Will's Coffee House

John Dryden, Dramatist, Critic, Poet Laureate, and my ancestor, frequented a coffee house called Will's almost daily, where he would hold forth on sundry subjects with great wit and aplomb. Same deal here, only without the wit or aplomb.

Name:
Location: Large Midwestern City, Midwestern State, United States

I am a stranger in a sane land...

Sunday, January 01, 2006

New Years Day

--and frankly, do we care? Should we? I don't--it mostly means that I've got to remember to write a different year on my checks. I know it's pretentiously cliche' to remark that the demarcation of time is culturally specific and therefore objectively random and that one's life does not change between the 31st and the 1st and that treating a year as a contained unit in one's life is just as silly as treating a few notes in a symphony as significant to the whole and so on and so forth--yet I agree with all of this.
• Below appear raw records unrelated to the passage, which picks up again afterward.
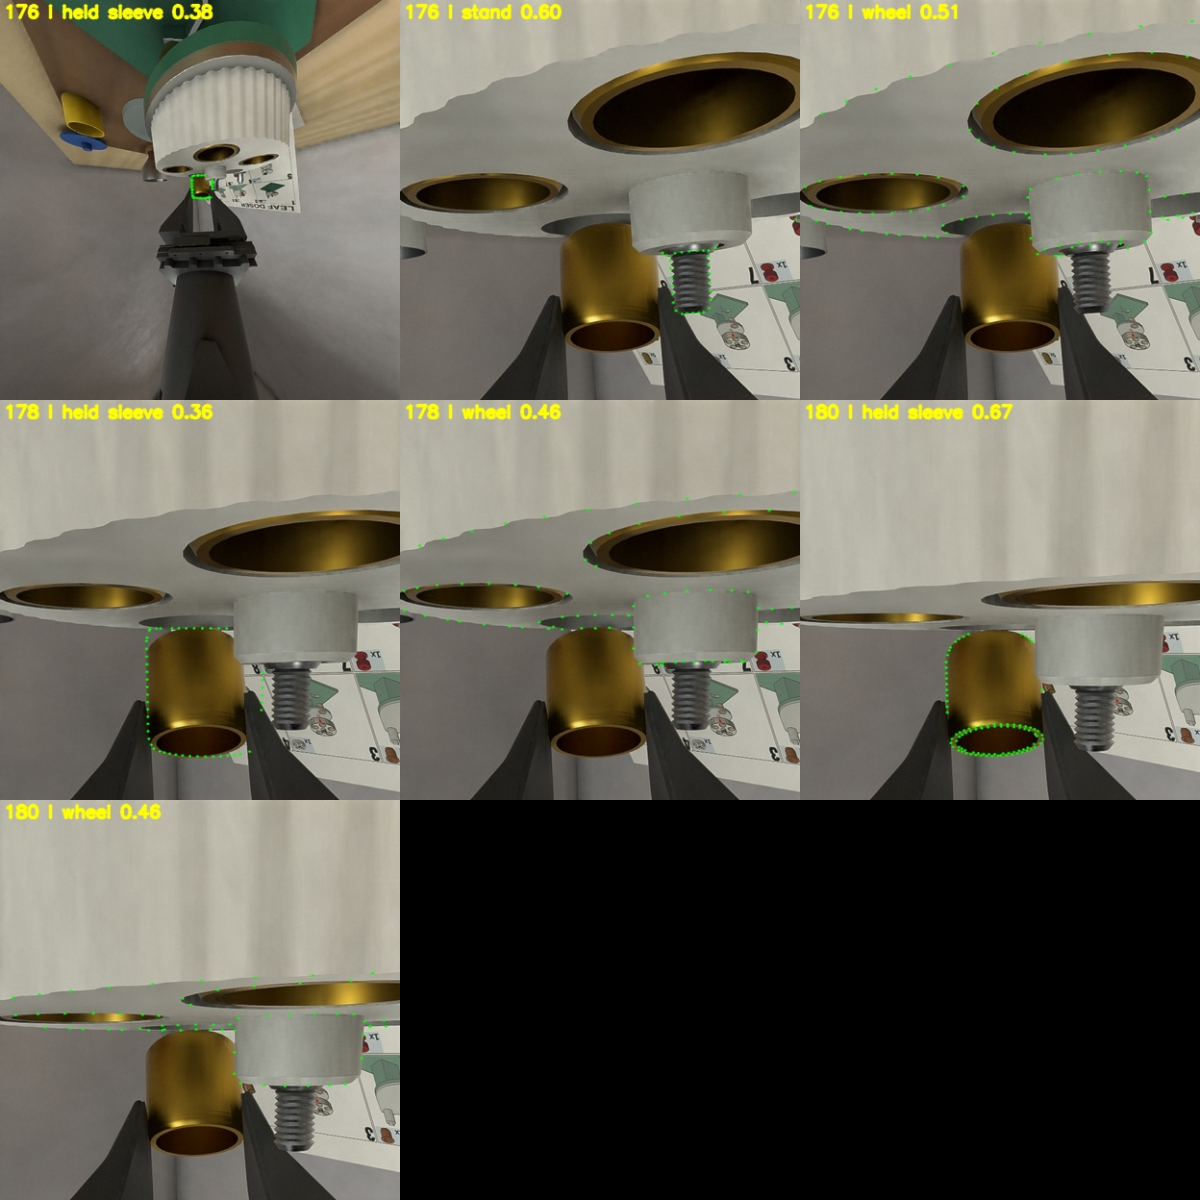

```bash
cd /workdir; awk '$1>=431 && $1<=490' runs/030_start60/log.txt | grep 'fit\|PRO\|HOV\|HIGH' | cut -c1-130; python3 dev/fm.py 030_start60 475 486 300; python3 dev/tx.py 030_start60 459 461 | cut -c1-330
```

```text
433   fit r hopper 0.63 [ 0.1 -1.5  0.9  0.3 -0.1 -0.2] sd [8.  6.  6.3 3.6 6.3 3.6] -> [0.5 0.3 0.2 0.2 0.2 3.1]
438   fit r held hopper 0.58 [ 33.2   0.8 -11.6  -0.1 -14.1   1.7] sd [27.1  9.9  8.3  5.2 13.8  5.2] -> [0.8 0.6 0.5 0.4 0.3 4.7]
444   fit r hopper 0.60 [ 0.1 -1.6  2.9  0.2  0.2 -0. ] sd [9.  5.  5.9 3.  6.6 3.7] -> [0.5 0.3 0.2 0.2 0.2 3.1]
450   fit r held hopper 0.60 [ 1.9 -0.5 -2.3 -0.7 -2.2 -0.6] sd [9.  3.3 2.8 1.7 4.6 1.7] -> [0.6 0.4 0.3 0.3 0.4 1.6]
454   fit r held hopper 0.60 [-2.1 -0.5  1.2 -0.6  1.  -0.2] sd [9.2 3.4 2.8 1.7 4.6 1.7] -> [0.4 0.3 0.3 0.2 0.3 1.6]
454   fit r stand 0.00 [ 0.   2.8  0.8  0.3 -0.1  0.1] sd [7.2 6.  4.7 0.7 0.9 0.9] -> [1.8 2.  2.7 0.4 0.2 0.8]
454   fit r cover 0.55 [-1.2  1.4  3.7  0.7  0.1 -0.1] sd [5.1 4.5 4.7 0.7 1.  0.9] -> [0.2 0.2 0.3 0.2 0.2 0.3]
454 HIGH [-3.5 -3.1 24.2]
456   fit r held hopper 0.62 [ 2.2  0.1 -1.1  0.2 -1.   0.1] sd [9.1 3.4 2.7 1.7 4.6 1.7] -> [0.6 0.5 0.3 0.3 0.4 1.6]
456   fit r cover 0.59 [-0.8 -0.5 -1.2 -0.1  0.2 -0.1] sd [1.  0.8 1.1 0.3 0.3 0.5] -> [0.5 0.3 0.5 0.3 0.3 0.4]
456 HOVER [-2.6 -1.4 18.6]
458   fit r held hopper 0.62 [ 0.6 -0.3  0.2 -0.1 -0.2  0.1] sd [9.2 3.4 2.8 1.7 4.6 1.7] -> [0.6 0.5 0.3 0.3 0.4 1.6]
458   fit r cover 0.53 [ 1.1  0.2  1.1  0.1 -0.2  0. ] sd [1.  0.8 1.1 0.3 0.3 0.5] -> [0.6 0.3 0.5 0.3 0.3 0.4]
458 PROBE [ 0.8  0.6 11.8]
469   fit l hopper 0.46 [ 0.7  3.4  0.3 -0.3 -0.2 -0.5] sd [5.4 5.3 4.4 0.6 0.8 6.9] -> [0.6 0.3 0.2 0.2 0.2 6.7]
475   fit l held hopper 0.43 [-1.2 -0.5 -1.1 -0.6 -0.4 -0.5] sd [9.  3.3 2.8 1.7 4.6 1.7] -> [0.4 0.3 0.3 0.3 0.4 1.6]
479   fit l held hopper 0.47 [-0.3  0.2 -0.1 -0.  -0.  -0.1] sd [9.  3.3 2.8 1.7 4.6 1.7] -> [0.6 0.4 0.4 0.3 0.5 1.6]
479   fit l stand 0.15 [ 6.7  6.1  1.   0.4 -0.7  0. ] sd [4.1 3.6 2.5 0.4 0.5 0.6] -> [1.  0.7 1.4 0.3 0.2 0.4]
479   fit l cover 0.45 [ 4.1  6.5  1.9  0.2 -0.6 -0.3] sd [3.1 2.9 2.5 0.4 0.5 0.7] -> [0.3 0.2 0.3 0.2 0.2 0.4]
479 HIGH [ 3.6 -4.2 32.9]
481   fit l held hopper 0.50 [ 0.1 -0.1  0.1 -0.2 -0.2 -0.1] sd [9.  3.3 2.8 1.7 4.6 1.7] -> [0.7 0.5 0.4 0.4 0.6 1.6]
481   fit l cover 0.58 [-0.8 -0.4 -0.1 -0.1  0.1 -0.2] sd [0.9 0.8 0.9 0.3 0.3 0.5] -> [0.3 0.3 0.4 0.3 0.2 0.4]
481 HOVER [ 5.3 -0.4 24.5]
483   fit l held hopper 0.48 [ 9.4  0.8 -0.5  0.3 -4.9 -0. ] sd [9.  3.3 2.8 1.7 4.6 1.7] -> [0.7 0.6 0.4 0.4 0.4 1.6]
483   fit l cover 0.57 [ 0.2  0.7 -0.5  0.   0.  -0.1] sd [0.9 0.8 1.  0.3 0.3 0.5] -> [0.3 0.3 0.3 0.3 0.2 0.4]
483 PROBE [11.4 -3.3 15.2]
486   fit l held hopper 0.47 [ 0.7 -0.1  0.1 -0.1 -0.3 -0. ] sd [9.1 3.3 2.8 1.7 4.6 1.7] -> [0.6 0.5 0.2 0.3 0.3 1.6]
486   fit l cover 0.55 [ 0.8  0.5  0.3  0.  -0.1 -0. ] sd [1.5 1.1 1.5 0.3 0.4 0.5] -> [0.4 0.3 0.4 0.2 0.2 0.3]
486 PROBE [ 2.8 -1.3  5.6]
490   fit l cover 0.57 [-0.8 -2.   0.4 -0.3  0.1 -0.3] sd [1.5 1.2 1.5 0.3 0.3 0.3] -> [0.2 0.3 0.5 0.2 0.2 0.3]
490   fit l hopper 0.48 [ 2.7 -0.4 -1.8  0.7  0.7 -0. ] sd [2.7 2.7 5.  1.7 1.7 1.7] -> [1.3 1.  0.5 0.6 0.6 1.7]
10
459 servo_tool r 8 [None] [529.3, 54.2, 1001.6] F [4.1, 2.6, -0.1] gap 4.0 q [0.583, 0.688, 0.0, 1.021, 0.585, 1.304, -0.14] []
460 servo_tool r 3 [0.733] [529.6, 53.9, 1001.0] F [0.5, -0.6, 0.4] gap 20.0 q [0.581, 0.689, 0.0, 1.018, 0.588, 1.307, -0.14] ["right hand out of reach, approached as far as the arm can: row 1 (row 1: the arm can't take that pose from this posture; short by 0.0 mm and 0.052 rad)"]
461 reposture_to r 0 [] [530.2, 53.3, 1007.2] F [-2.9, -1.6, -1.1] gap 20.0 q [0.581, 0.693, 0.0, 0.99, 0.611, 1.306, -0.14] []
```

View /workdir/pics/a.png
New Year's (kind of like my birthday, which follows hard upon) is a time that for a long while I've expected to be much more of an event and experience than it ever proves to be. The televised countdown (which in the age of satellite TV occurs at 9:00 here on the West Coast, which means that our own midnight seems repetitive and anti-climactic) just doesn't do anything for me, because you get to the scream "Happy New Year" and then...what? Well, if you're with someone appropriate, you kiss, and that's nice, but then...what? It's not as if the end of one year opens the floodgates for a slew of new experiences that were just being held back by those last few minutes of December. It's just another day (to quote the consistently underrated Oingo Boingo). Go to bed, wake up, and nothing's changed. (Unless you've had drunken New Year's Eve sex with a total stranger and no protection--then life might get real interesting real fast.)

I suppose what redeems it as a holiday is the fact that--I think instinctively--it's a holiday that marks the shift from the Family Oriented shenanigans of Christmas (or Hannukah, or what have you) to shenanigans based around Friends. Because, having spent New Year's with both, I rather think that New Year's was meant to be spent with Friends--with peers, rather than parents (or children.) There might be something to the idea of a moment to pause with those of your own time of life--to look around at the faces of your second, voluntary family--and be aware of the journey you're on, and that it's the presence of each other that makes that journey worthwhile most of the time.

Didn't have that experience this year, needless to say--but not having it this year made me realize this--so maybe next year, I'll remember, and be less of a snarky jerk about the holiday.

Yeah, I know, probably not. You know how New Year's resolutions always turn out.